This is a significant open safety question, not a settled one. Cardarine showed favorable lipid and endurance effects in short-term human trials, but rodent studies linked it to rapid oncogenesis (cancer development), which is why its original human trials were halted. Research-community discussion treats this as a critical risk flag rather than a resolved safety profile.
What happened with Adipotide (FTP) and why is it ranked so low?
Adipotide (also called FTP) showed promising pre-clinical fat-loss results in rodent and primate models by inducing apoptosis in the blood supply to fat tissue. However, Phase 1 human trials revealed dose-dependent renal (kidney) toxicity and no biological "off-switch" for the vascular effect, which is why it is generally ranked as a strategic failure despite pre-clinical promise.
Are peptides like MOTS-c and 5-Amino-1MQ backed by human research?

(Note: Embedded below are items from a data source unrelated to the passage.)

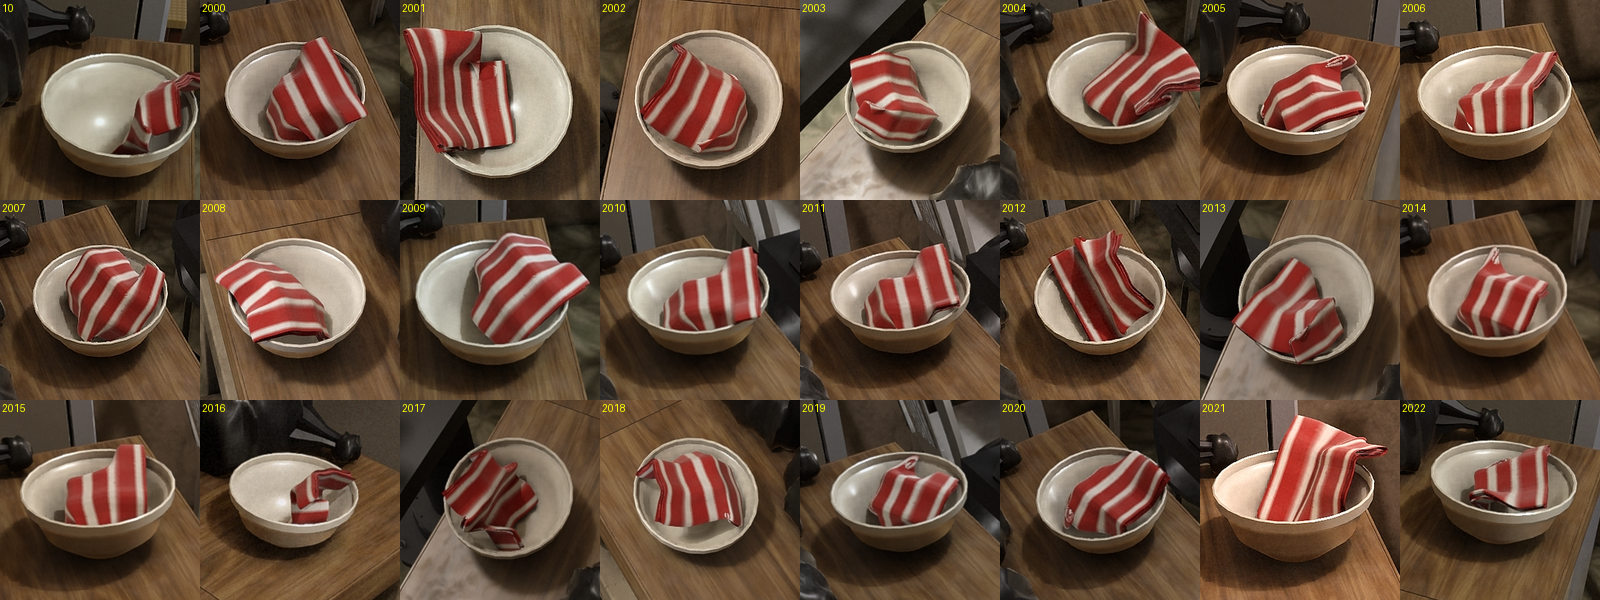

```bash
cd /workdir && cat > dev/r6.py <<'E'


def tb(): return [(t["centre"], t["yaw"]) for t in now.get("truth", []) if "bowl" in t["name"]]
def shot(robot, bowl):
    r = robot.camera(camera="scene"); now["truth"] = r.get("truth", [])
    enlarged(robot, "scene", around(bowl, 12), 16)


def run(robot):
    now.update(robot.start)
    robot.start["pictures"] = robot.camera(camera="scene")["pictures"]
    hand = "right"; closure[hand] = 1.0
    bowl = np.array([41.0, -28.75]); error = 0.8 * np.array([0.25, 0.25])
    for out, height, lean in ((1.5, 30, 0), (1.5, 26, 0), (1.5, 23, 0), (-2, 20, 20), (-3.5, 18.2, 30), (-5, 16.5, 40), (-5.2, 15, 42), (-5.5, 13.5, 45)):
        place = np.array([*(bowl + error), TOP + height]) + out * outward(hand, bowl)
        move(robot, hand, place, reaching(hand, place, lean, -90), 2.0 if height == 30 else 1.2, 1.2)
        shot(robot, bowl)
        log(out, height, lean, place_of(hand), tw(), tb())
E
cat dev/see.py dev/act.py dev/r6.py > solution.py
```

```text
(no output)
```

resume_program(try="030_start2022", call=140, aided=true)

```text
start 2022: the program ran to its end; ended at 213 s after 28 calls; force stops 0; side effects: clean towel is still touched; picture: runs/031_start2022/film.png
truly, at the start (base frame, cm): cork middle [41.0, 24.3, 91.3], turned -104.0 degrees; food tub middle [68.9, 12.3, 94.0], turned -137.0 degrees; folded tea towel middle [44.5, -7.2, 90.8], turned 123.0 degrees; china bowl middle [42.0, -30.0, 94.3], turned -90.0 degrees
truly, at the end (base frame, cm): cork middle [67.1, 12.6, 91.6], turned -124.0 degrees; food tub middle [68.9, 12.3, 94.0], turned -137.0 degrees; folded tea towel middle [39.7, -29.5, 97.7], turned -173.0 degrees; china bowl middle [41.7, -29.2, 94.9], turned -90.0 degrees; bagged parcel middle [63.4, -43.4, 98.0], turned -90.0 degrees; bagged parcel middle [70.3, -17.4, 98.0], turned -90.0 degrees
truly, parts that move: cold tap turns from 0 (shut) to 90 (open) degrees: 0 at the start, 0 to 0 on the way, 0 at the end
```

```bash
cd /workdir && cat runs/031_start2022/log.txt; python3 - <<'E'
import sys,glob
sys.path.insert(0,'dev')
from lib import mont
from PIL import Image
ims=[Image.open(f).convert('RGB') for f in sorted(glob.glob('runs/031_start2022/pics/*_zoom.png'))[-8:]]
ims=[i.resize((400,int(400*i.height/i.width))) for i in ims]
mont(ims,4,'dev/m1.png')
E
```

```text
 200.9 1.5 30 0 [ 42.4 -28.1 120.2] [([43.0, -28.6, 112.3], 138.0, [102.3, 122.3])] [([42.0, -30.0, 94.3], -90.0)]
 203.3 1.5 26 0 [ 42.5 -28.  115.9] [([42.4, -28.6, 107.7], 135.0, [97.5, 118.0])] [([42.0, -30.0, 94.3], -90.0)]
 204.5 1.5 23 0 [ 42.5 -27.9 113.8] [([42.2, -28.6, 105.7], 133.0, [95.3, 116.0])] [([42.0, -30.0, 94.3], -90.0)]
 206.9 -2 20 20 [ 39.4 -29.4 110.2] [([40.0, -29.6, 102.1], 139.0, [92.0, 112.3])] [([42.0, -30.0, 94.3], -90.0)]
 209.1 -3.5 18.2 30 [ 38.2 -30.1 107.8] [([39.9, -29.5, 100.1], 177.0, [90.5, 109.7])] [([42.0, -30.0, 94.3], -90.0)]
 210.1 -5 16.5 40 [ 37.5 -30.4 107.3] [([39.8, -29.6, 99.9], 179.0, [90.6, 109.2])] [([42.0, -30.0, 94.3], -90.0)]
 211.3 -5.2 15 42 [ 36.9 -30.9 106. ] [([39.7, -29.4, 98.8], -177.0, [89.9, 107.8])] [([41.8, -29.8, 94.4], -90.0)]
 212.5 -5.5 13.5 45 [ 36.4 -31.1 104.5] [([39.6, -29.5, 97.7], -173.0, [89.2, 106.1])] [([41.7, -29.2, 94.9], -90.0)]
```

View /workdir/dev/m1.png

It varies by compound. Some, like 5-Amino-1MQ and SLU-PP-332, currently have strong rodent/pre-clinical data with human evidence still developing. Others, like MOTS-c and CJC-1295/Ipamorelin, are primarily supported by research-community field reports rather than large controlled human trials. This distinction matters for interpreting claimed effects and should not be conflated with FDA-approved, clinically validated compounds like Tesamorelin or Setmelanotide.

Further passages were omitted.